Madame Y a raisonnablement estimé à 28 jours la durée de ces travaux.
Compte tenu de l’ampleur desdits travaux (remplacement complet du parquet et réfection des peintures de toutes les pièces de l’appartement), la demanderesse devra séjourner à l’hôtel pour ne pas subir les désagréments du chantier : elle est en droit d’être indemnisée de ces frais à hauteur de la somme de 50 euros par jour, soit 28 x 50 = 1.400 euros.
Les deux sinistres qui se sont produits en 2002 et en 2003 ont contraint Madame Y à s’absenter de son travail pour réparer les dégâts causés par les infiltrations.
Elle estime avoir ainsi perdu huit jours de son activité d’artisan taxi.
Sa perte d’exploitation peut raisonnablement être évaluée à 95 euros par jour, soit 8 x 95 = 760 euros.
Concernant la perte de jouissance alléguée, Madame Y ne prouve pas que les sinistres successifs l’aient empêchée de profiter pleinement de son appartement.
Le premier sinistre n’avait pas dû provoquer des dégâts importants puisque son assureur avait évalué le coût des embellissements à la somme de 770 euros.
Les plus gros dégâts ont dû être causés par le sinistre de septembre 2003 et se sont révélés progressivement (dégradations des murs par capillarité et décollement progressif du parquet).
Il est donc impossible de savoir précisément quand l’appartement a commencé à se dégrader.
Par conséquent Madame Y doit être déboutée de sa demande d’indemnité pour perte de jouissance.
Concernant les dégâts causés à ses meubles et effets personnels, l’expert a indiqué qu’il n’avait pas constaté de dommages mobiliers et autres.
Dans la mesure où Madame Y a perçu une indemnité de 1.331 euros de la part de son assureur au début de l’année 2003, elle a pu remplacer les objets et vêtements qui avaient été dégradés par l’humidité.
Elle doit donc être déboutée de ce chef de demande qui a déjà été indemnisé par la MFA.
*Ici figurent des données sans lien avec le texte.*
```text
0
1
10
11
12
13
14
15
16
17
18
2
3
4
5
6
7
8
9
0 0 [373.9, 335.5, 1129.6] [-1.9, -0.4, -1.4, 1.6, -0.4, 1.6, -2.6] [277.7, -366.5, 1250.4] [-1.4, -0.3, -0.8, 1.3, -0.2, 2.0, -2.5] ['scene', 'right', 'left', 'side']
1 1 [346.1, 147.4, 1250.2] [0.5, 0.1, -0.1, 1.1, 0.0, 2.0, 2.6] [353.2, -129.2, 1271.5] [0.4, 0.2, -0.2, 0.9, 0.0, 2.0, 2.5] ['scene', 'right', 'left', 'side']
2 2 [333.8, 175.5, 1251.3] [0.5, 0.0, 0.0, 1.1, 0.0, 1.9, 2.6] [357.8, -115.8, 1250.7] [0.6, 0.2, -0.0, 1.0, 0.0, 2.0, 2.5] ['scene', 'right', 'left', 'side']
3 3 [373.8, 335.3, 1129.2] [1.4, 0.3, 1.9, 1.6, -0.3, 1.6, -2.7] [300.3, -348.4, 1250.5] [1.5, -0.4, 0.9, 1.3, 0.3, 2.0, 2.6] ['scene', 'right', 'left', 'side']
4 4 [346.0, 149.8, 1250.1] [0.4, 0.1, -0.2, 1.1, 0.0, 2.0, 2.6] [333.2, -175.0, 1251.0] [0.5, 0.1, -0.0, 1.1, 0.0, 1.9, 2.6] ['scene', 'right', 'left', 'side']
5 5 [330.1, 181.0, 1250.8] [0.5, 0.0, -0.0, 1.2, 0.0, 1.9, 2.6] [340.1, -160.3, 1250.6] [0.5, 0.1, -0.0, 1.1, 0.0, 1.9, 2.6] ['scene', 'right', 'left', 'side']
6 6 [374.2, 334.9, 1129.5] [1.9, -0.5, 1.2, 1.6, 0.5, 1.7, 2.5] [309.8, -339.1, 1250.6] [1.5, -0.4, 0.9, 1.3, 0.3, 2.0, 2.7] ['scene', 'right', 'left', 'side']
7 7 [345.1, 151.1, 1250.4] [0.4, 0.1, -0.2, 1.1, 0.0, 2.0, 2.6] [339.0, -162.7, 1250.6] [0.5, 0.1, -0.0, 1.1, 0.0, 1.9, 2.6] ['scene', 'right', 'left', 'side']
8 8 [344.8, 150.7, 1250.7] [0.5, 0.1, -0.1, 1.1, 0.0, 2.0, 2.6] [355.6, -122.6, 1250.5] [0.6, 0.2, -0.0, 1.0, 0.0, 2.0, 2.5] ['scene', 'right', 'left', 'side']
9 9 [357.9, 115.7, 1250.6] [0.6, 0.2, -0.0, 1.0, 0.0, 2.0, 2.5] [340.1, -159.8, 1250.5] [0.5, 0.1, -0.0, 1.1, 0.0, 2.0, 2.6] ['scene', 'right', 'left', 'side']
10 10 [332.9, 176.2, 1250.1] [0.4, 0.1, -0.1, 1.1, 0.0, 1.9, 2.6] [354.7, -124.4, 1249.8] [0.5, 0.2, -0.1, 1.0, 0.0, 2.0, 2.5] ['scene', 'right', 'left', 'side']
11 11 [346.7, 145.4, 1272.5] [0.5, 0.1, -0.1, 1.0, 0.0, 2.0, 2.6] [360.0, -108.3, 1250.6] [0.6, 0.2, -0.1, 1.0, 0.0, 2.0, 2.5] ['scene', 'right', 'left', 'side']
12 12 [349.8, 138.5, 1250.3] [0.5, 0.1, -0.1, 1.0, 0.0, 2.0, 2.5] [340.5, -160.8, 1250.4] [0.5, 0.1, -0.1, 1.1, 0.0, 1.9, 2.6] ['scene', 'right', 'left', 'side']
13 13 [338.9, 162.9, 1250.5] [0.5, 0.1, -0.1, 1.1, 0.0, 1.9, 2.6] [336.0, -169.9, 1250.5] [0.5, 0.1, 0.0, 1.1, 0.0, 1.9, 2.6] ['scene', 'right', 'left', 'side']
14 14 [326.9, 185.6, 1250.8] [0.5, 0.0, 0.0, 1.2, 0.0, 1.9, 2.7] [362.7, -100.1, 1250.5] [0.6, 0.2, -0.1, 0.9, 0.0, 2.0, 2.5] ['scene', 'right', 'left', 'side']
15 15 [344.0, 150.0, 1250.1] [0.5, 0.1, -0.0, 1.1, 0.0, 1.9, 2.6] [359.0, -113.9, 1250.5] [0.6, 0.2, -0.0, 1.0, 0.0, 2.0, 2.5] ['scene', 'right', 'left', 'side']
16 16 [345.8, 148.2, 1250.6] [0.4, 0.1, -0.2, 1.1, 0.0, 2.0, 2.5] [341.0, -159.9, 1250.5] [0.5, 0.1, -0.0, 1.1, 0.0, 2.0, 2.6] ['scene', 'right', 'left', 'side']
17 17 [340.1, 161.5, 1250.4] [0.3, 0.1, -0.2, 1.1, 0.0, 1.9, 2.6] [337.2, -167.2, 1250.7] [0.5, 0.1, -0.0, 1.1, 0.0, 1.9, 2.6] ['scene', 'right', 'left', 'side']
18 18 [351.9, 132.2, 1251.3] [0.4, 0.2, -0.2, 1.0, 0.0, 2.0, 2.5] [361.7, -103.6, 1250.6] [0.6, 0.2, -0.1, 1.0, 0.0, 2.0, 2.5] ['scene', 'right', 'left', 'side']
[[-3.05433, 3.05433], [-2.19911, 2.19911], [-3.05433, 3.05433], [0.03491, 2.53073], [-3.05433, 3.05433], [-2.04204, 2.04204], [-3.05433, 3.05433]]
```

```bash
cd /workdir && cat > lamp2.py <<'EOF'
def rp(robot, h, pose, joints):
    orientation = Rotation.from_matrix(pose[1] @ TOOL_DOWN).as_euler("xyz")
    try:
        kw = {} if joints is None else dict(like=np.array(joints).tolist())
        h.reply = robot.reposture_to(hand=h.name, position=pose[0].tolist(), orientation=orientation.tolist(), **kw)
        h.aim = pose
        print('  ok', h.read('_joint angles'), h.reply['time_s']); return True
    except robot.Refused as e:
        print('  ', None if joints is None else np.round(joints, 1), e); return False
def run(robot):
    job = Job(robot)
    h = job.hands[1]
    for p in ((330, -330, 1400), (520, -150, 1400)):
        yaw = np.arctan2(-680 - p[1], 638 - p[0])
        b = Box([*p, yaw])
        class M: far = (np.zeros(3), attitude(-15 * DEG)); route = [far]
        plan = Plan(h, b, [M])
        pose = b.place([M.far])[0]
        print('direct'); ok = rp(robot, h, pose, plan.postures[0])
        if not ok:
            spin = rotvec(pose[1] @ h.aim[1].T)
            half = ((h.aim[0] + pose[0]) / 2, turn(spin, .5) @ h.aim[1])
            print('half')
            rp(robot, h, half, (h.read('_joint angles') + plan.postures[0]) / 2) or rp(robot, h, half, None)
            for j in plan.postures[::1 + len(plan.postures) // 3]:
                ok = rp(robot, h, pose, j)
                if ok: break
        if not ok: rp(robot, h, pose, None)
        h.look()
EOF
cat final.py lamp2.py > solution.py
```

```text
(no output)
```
Enfin, les désagréments liés aux deux sinistres et aux travaux de remise en état doivent être indemnisés à hauteur de la somme de 1.500 euros.
Sur la demande présentée par la MFA.
L’assureur de Madame Y justifie avoir indemnisé celle-ci à hauteur de la somme de 1.331 euros suite au premier sinistre.
Cet assureur, subrogé dans les droits de son assurée sur le fondement de l’article L.121-12 du code des D, est fondé à réclamer le remboursement de cette somme à la RIVP et à la société C D.
Sur l’article 700 du code de procédure civile, les dépens et l’exécution provisoire.
L’équité commande d’allouer à Madame Y la somme de 1.500 euros au titre de l’article 700 du code de procédure civile.
Les demandes formées par les autres parties sur le fondement du même texte doivent être rejetées.
Les dépens doivent être mis à la charge de la RIVP, sous la garantie de la société C D.
L’exécution provisoire apparaît compatible avec la nature de l’affaire et nécessaire compte tenu du caractère indemnitaire de la créance.
PAR CES MOTIFS:
Le Tribunal statuant par mise à disposition au greffe, par jugement contradictoire et en premier ressort,
Donne acte à la RIVP de son intervention volontaire aux lieu et place de la SAGI ;
Met la SAGI hors de cause ;
Déclare la RIVP responsable des sinistres subis par Madame B Y en 2002 et 2003 ;
Dit que ces sinistres sont couverts par le contrat d’assurance souscrit par la RIVP auprès de la société C D E ;
Condamne in solidum la RIVP et la société C D E à payer à Madame B Y les sommes de :
— 6.203,40 euros au titre des frais de remise en état de son appartement,
— 1.400 euros au titre des frais d’hôtel,
— 760 euros au titre de la perte d’exploitation,
— 1.500 euros au titre du préjudice moral,
— 1.500 euros au titre de l’article 700 du code de procédure civile ;
Déboute Madame Y de ses autres demandes ;
Condamne in solidum la RIVP et la société C D E à payer à la Mutuelle Fraternelle d’D la somme de 1.331 euros au titre de la subrogation légale, avec intérêts au taux légal à compter du prononcé du présent jugement ;
Condamne la société C D E à garantir la RIVP des condamnations prononcées à son encontre ;
Rejette toutes autres demandes ;
Condamne la RIVP, sous la garantie de la société C D E, aux dépens, qui comprendront les frais d’expertise et qui pourront être recouvrés conformément aux dispositions de l’article 699 du code de procédure civile ;
Ordonne l’exécution provisoire du présent jugement.